Mientras trataba de ordenarse mentalmente, buscando en su cerebro alguna alternativa posible, la chica empezó a estremecerse violentamente, con convulsiones que golpeaban contra el suelo su cabeza, sus brazos, sus piernas. No sabía cómo protegerla, cómo evitar que se lastimara más. Gritó con todas sus fuerzas pidiendo que lo ayuden, socorro, auxilio; mientras trataba vanamente de inmovilizarla.
Fugazmente recordó que los epilépticos pueden ahogarse con su propia lengua o mordérsela, pero no conseguía abrirle la boca.
Montado sobre ella, se preguntó cuánto podría durar este ataque, se sentía cansado frente a esa fuerza sobrehumana que se le oponía. Vino a su mente una imagen de su niñez, cuando jugaban entre hermanos y primos a Titanes en el Ring, y ganaba el que mantuviera la espalda del adversario contra el piso hasta contar tres. Pero esta vez no era joda.
De pronto, escuchó el ulular de una sirena muy cerca. Aliviado, pensó que en la ambulancia podría haber un médico, aunque sea un enfermero que entienda algo. Y que se hagan cargo, y que yo pueda volver a la seguridad de mi auto, y me pueda ir a mi casa, calentito y seco, donde están los que me quieren, y yo les cuente que cumplí con mi buena acción del día.

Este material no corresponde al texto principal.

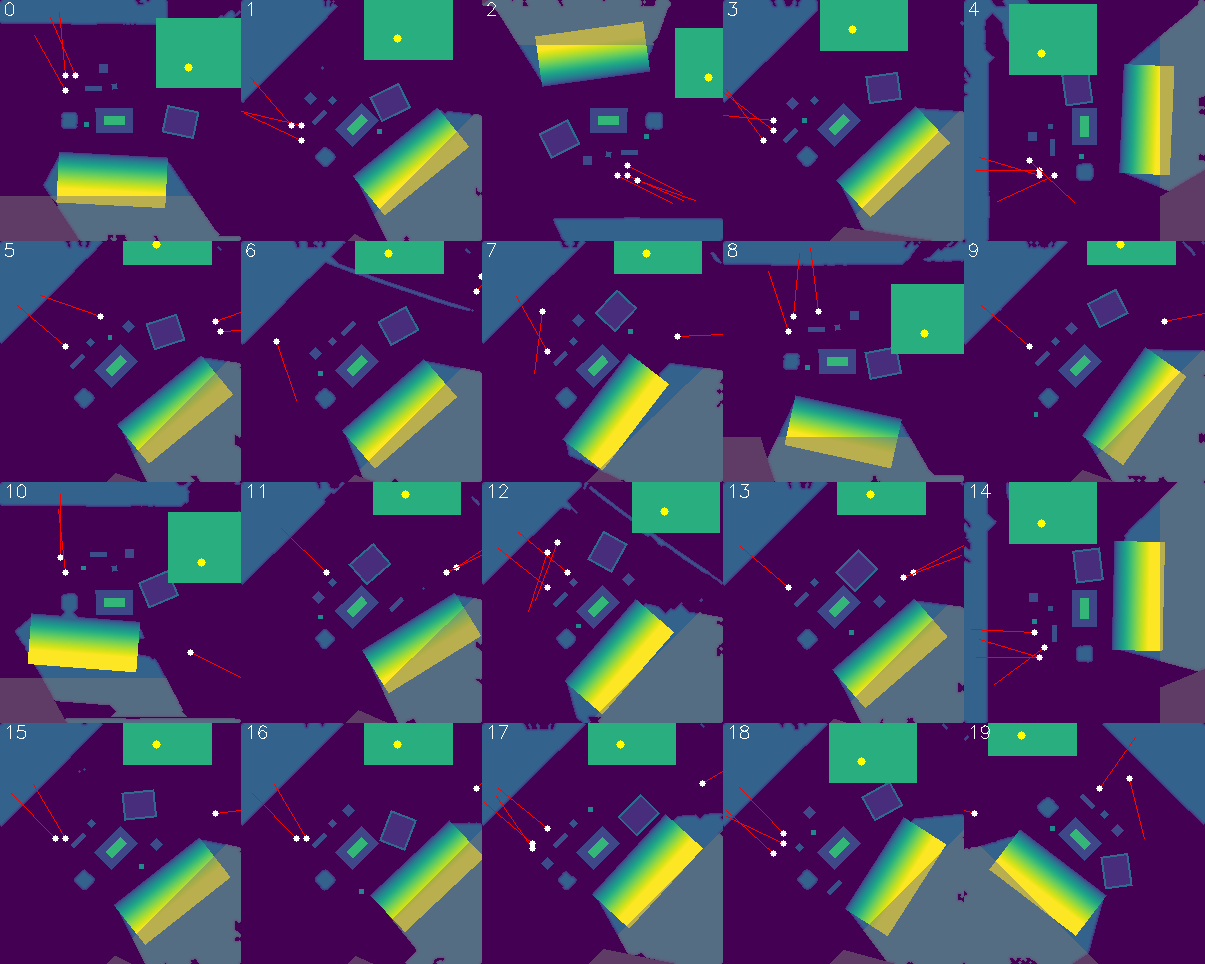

Una luz roja intermitente iluminaba cíclicamente la esquina y se escuchaba un motor regulando. Gritó nuevamente pidiendo ayuda.
Escuchó entonces una voz aguardentosa que le decía:¡Yo te voy a ayudar, violador hijo de puta! Mientras le apuntaba con una Itaka que sonó en la noche con un estampido fuerte, imprevisto, sorpresivo, que se fue alejando con un eco extraño y reverberante. Sintió como un empujón que lo volteó y un ardor quemante en la espalda. Quedó mirando al cielo, sintiendo en su cara que empezaba nuevamente a llover, suponiendo que la bala lo habría rozado, porque la espalda ya no le dolía. Pensaba cómo iba a hacer para aclarar este gran malentendido. Veía borrosas figuras uniformadas que dieron paso a una luz intensa. Su último pensamiento fue: qué boludez esto de morirse de confusión.